There could be a simpler solution for gather, but this is what I settled on:
(here self is the ndarray that the values are gathered from.)

def gather_numpy(self, dim, index):
    """
    Gathers values along an axis specified by dim.
    For a 3-D tensor the output is specified by:
        out[i][j][k] = input[index[i][j][k]][j][k]  # if dim == 0
        out[i][j][k] = input[i][index[i][j][k]][k]  # if dim == 1
        out[i][j][k] = input[i][j][index[i][j][k]]  # if dim == 2

    :param dim: The axis along which to index
    :param index: A tensor of indices of elements to gather
    :return: tensor of gathered values
    """
    idx_xsection_shape = index.shape[:dim] + index.shape[dim + 1:]
    self_xsection_shape = self.shape[:dim] + self.shape[dim + 1:]
    if idx_xsection_shape != self_xsection_shape:
        raise ValueError("Except for dimension " + str(dim) +
                         ", all dimensions of index and self should be the same size")
    if index.dtype != np.dtype('int_'):
        raise TypeError("The values of index must be integers")
    data_swaped = np.swapaxes(self, 0, dim)
    index_swaped = np.swapaxes(index, 0, dim)
    gathered = np.choose(index_swaped, data_swaped)
    return np.swapaxes(gathered, 0, dim)

The scatter_nd operation can be implemented using *np*'s ufuncs .at functions.

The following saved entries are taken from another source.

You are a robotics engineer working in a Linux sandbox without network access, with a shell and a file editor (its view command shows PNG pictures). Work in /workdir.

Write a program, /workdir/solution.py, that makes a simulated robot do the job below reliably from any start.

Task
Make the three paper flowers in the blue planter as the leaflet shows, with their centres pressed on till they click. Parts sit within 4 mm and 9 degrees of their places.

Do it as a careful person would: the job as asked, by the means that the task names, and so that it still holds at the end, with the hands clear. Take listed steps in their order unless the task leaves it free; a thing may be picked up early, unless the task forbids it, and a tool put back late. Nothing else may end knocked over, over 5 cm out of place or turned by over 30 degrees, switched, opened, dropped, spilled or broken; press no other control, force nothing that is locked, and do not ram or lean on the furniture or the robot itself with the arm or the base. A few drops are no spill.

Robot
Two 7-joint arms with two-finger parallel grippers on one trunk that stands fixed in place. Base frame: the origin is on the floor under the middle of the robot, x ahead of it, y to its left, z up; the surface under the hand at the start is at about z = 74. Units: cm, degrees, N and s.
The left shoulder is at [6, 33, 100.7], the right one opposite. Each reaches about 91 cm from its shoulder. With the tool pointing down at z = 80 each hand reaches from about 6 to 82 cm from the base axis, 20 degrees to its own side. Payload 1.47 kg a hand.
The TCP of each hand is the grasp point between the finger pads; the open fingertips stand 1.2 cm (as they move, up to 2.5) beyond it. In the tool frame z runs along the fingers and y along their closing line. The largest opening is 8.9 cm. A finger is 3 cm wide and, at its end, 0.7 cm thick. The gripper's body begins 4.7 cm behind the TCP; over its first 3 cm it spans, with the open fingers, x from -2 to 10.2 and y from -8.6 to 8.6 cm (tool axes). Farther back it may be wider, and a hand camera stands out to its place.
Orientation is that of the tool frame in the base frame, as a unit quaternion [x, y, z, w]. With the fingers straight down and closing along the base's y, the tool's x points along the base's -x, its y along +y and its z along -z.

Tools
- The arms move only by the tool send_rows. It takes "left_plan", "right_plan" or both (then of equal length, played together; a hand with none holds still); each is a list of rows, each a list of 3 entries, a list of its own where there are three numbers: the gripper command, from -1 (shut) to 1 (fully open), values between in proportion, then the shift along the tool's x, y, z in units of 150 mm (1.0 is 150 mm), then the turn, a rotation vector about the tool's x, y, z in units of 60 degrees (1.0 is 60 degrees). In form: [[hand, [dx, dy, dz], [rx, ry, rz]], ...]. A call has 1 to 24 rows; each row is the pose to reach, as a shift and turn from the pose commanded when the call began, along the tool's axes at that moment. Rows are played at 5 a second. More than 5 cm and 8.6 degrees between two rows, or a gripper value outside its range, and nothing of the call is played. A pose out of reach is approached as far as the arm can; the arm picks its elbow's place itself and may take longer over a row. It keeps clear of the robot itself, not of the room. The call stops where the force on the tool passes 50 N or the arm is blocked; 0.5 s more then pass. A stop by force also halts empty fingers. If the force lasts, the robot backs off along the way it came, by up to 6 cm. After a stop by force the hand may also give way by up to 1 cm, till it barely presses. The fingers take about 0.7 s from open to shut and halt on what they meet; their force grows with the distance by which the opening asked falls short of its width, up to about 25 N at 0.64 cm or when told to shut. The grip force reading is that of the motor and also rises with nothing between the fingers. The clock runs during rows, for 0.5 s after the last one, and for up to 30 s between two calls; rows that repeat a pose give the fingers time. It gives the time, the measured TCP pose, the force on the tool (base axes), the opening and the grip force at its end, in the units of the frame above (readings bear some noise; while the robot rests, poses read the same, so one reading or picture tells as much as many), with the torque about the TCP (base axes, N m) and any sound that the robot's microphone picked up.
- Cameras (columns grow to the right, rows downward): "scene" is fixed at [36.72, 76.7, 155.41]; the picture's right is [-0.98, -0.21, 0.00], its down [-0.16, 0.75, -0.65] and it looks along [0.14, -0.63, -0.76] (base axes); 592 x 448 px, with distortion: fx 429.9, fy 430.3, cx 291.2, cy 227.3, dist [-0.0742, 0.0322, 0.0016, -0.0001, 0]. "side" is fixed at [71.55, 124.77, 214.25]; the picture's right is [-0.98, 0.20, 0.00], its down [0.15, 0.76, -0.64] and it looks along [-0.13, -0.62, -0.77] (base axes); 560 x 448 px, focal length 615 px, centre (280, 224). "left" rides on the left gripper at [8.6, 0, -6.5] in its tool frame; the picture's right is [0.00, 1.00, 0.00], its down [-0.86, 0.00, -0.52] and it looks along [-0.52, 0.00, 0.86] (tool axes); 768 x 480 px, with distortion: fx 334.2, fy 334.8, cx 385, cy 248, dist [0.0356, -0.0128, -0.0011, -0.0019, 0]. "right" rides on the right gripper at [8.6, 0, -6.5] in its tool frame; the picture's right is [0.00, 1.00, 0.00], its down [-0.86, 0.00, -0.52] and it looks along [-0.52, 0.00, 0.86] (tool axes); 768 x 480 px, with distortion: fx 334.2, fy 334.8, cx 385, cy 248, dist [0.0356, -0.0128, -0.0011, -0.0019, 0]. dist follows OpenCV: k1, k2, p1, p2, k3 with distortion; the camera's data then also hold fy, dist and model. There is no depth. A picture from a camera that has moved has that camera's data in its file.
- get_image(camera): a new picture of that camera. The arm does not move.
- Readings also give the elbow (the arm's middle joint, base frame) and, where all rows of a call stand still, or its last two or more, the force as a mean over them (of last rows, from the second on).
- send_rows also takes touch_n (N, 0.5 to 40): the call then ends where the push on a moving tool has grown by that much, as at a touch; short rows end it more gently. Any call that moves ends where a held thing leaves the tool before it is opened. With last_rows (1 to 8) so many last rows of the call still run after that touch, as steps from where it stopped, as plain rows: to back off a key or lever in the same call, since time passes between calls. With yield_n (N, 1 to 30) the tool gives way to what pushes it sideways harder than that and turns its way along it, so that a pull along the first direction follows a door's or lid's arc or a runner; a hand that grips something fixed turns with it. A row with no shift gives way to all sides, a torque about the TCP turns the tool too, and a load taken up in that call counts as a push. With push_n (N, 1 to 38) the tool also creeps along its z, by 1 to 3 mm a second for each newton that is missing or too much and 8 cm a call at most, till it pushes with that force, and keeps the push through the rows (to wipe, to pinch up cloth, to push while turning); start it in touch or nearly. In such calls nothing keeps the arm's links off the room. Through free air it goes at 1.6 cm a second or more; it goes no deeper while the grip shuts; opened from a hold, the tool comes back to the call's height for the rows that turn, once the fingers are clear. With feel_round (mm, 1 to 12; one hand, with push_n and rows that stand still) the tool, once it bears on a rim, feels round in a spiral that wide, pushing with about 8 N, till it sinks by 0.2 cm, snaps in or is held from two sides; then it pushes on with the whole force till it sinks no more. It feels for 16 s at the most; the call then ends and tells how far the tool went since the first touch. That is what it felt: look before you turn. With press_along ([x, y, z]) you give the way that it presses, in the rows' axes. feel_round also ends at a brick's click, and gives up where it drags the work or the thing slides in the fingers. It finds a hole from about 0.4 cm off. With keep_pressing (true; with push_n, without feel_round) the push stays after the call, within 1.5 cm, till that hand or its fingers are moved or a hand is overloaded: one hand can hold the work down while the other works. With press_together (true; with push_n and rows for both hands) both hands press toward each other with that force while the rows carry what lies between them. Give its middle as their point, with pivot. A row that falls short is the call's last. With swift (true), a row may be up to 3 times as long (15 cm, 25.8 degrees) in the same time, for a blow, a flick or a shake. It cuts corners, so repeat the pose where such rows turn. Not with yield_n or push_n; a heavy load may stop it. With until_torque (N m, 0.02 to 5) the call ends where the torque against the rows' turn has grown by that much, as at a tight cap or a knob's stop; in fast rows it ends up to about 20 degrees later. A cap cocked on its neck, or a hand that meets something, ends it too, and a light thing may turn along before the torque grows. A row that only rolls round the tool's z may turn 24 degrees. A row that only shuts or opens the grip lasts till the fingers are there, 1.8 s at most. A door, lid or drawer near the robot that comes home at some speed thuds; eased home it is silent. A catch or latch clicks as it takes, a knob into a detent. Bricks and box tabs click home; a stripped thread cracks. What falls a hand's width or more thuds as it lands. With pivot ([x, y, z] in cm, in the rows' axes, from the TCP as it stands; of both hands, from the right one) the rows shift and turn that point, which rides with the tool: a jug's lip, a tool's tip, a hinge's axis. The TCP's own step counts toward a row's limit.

According to TF scatter_nd's doc:

Calling tf.scatter_nd(indices, values, shape) is identical to tensor_scatter_add(tf.zeros(shape, values.dtype), indices, values).

Hence, you can reproduce tf.scatter_nd using np.add.at applied on a np.zeros array, see MVCE below:

import tensorflow as tf
tf.enable_eager_execution() # Remove this line if working in TF2
import numpy as np

def scatter_nd_numpy(indices, updates, shape):
    target = np.zeros(shape, dtype=updates.dtype)
    indices = tuple(indices.reshape(-1, indices.shape[-1]).T)
    updates = updates.ravel()
    np.add.at(target, indices, updates)
    return target

indices = np.array([[[0, 0], [0, 1]], [[1, 0], [1, 1]]])
updates = np.array([[1, 2], [3, 4]])
shape = (2, 3)

scattered_tf = tf.scatter_nd(indices, updates, shape).numpy()
scattered_np = scatter_nd_numpy(indices, updates, shape)

assert np.allclose(scattered_tf, scattered_np)

NB: as @denis pointed out, the solution above differs when some indices are repeated, this could be solved by using a counter and getting only the last one of each repeated index.